Metabolic dysfunction–associated steatotic liver disease (MASLD) has emerged as the most common chronic liver disorder worldwide, closely linked to the global rise in obesity, type 2 diabetes mellitus, and cardiometabolic disease. Affecting nearly one-third of the adult population, MASLD represents a broad disease spectrum ranging from simple steatosis to metabolic dysfunction–associated steatohepatitis (MASH), progressive fibrosis, cirrhosis, and hepatocellular carcinoma. Beyond liver-related morbidity, MASLD significantly increases the risk of cardiovascular disease, chronic kidney disease, and extrahepatic malignancies, placing a substantial burden on healthcare systems globally. The pathogenesis of MASLD is complex and multifactorial, involving insulin resistance, dysregulated lipid metabolism, mitochondrial dysfunction, oxidative stress, chronic inflammation, fibrosis, gut microbiota alterations, and genetic susceptibility. For many years, therapeutic management relied largely on lifestyle modification and control of metabolic comorbidities, approaches that are difficult to sustain and often insufficient to halt disease progression. The recent approval of resmetirom, a selective thyroid hormone receptor-? agonist, in 2024 marked a critical breakthrough and renewed momentum in MASLD drug development. In parallel, a robust pipeline of emerging pharmacotherapies is rapidly reshaping the treatment landscape. These agents target key pathogenic pathways and include THR-? agonists, incretin-based therapies such as GLP-1, GIP, and dual or triple receptor agonists, peroxisome proliferator-activated receptor agonists, sodium–glucose cotransporter inhibitors, fibroblast growth factor analogs, farnesoid X receptor agonists, AMPK activators, and acetyl-CoA carboxylase inhibitors.

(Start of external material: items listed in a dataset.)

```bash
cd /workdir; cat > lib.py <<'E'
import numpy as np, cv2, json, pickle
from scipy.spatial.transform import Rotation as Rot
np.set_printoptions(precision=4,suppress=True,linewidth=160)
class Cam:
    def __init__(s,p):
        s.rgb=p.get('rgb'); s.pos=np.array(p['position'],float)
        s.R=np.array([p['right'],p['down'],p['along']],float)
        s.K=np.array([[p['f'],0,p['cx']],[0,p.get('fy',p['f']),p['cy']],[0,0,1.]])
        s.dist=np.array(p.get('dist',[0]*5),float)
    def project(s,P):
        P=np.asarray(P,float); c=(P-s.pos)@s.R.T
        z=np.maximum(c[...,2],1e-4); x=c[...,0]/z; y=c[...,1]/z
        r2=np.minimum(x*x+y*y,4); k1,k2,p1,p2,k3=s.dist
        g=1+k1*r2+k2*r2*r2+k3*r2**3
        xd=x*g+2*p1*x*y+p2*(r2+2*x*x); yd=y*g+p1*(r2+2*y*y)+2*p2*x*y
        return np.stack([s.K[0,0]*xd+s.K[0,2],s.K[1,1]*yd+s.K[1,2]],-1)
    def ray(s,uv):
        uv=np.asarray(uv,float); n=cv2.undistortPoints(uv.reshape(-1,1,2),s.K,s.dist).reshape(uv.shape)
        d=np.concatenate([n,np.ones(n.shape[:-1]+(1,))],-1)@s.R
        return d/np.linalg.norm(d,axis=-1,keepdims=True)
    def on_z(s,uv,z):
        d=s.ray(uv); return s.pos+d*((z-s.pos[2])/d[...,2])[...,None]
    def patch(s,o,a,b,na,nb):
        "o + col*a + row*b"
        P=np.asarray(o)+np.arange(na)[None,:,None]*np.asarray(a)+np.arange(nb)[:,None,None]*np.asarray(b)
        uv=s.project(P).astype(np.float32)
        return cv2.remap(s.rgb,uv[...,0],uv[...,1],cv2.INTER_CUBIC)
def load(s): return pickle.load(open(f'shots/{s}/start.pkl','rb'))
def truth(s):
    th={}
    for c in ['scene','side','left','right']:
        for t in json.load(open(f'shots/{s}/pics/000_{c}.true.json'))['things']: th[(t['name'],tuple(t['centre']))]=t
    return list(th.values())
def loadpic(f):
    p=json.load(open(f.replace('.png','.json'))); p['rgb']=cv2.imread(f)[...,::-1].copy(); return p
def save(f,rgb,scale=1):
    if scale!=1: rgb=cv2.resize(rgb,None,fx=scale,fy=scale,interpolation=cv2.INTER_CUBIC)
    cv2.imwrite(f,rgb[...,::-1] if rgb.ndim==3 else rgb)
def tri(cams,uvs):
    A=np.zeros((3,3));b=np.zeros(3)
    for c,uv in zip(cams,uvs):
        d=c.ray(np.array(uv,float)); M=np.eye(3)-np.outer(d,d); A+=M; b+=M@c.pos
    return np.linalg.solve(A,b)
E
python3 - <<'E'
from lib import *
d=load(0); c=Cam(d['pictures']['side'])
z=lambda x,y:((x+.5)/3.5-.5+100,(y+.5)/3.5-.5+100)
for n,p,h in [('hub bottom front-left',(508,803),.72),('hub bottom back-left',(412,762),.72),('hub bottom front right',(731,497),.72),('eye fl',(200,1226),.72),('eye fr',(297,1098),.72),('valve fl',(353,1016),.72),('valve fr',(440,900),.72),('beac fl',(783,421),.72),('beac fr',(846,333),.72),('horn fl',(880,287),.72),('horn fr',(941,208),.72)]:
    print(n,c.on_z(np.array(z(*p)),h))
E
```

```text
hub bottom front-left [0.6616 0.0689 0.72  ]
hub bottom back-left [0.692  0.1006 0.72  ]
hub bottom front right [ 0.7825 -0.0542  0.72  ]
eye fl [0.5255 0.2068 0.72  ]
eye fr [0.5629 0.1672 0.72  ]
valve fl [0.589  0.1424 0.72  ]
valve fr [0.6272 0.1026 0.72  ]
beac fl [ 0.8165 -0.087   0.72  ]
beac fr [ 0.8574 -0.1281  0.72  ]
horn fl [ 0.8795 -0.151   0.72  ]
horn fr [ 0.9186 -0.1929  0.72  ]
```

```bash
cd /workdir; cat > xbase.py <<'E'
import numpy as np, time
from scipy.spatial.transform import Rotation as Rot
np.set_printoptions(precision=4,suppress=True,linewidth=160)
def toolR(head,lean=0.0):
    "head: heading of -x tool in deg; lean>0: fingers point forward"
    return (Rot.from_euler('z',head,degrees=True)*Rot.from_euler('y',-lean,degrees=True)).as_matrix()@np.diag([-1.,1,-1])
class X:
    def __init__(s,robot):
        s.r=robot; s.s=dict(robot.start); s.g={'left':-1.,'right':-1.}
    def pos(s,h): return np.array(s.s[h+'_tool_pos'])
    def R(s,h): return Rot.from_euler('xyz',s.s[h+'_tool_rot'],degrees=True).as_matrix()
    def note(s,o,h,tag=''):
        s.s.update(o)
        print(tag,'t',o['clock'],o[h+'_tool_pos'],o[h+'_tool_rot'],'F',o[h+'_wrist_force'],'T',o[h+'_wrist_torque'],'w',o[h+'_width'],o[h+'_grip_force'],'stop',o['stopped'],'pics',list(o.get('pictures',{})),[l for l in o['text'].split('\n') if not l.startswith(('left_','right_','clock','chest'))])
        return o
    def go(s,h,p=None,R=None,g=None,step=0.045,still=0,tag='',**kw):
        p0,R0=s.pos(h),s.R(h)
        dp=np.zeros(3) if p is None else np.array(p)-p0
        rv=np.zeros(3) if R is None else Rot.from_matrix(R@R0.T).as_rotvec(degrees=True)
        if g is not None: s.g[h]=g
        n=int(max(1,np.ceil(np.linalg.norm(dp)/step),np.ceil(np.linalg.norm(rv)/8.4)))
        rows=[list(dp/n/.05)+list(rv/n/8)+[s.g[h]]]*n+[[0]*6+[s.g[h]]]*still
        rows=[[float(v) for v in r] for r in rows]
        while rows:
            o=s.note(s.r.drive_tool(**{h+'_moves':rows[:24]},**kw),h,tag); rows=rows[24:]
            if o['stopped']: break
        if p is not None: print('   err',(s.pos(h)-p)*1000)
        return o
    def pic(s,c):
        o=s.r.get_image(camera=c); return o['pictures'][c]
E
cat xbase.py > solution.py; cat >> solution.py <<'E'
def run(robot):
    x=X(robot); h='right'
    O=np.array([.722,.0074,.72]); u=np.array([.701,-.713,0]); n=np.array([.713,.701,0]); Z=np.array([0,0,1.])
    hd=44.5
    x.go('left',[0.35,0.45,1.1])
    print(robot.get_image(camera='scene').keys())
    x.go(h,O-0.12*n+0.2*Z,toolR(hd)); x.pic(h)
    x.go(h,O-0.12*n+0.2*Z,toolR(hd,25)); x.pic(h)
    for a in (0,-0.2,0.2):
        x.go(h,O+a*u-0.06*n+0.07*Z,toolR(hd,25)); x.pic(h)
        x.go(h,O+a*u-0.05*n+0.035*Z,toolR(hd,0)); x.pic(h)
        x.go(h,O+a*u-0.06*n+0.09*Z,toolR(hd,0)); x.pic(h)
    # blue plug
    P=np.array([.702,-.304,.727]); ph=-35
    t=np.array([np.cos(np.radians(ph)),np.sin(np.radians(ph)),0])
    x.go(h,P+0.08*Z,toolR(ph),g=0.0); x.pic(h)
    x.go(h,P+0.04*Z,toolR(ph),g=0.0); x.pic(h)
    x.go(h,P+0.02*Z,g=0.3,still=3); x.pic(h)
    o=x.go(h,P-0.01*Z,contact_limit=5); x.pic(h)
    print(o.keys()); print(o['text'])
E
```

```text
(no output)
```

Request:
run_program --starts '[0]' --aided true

This comprehensive review synthesizes current evidence from preclinical and clinical studies on emerging pharmacotherapies for MASLD, highlighting their mechanisms of action, therapeutic efficacy, and safety profiles. It also discusses ongoing challenges, including variable antifibrotic responses and disease heterogeneity, underscoring the need for personalized and combination treatment strategies. Collectively, these advances signal a promising shift toward disease-modifying therapies that may significantly improve long-term outcomes in MASLD.

Keywords

MASLD; MASH; Pharmacological therapy; Liver fibrosis

Introduction

Metabolic dysfunction-associated steatotic liver disease (MASLD), previously referred to as non-alcoholic fatty liver disease (NAFLD), and has an estimated global prevalence of 30%[1,2]. MASLD is defined by the presence of ≥5% hepatic steatosis with at least one metabolic risk factor (overweight, hyperglycemia, hypertension, hyperlipidemia) in the absence of other causes of steatosis, such as medications, alcohol use, viral hepatitis, or other illnesses [3].MASLD has emerged as the most prevalent chronic liver disease worldwide, affecting ~25%–30% of the adult population, with higher prevalence observed in individuals with obesity and type 2 diabetes [4]. The global epidemic of MASLD is increasing worldwide. People with MASLD can progress to cirrhosis and hepatocellular carcinoma and are at increased risk of developing type 2 diabetes, cardiovascular disease, chronic kidney disease, and extrahepatic cancer and it poses a substantial burden on both patient health and worldwide healthcare systems [5]. The mortality rate of NASH is predicted to double by 2030. MASH is a progressive form of MASLD, and approximately 20% of patients with MASLD progress to MASH [6].Until recently, given the lack of approved therapies, therapeutic strategies have primarily focused on lifestyle modifications and optimization of comorbidities. While lifestyle interventions can be effective, they are challenging to maintain, which limits their overall impact [7]. Therefore, as fibrosis improvement is crucial to bend the arc of disease progression, and sustained weight loss through lifestyle intervention is achieved by only a minority, pharmacological therapies are needed to meaningfully impact liver-related outcomes. After decades of research, the Food and Drug Administration (FDA) approved the first treatment for MASH in March 2024, resmetirom, a thyroid hormone receptor-β (THR-β) agonist [8]. Several drug candidates are currently in the pipeline to enrich the armamentarium of treatment for MASH. This comprehensive review highlights unmet clinical needs in MASLD and discussing the expanding pharmacotherapy landscape.

PATHOPHYSIOLOGY of MASLD

Metabolic dysfunction–associated steatotic liver disease (MASLD) develops through tightly interconnected disturbances in hepatic lipid handling, metabolic signaling, inflammation, and fibrosis, rather than a single linear pathway. The key processes include dysregulated lipid influx and synthesis, lipotoxic cell stress, immune activation, and progressive scarring driven by hepatocyte–stellate–immune–endothelial crosstalk and gut–liver interactions [9].Risk factors for MASLD include obesity, insulin resistance, hypertension, and hypertriglyceridemia [10]. Environmental factors, such as diet and physical inactivity, primarily increase the risk of hepatic steatosis. Excessive caloric intake beyond metabolic demand results in adipose tissue fat overload, promoting inflammation and insulin resistance in adipose tissue [11]. MASLD develops through a coordinated process initially described as the two-hit hypothesis [12]. The first hit involves hepatic steatosis driven by enhanced de novo lipogenesis (DNL), which worsens insulin resistance [12,13]. Insulin resistance disrupts adipose tissue lipolysis, increasing the delivery of free fatty acids to the liver [14].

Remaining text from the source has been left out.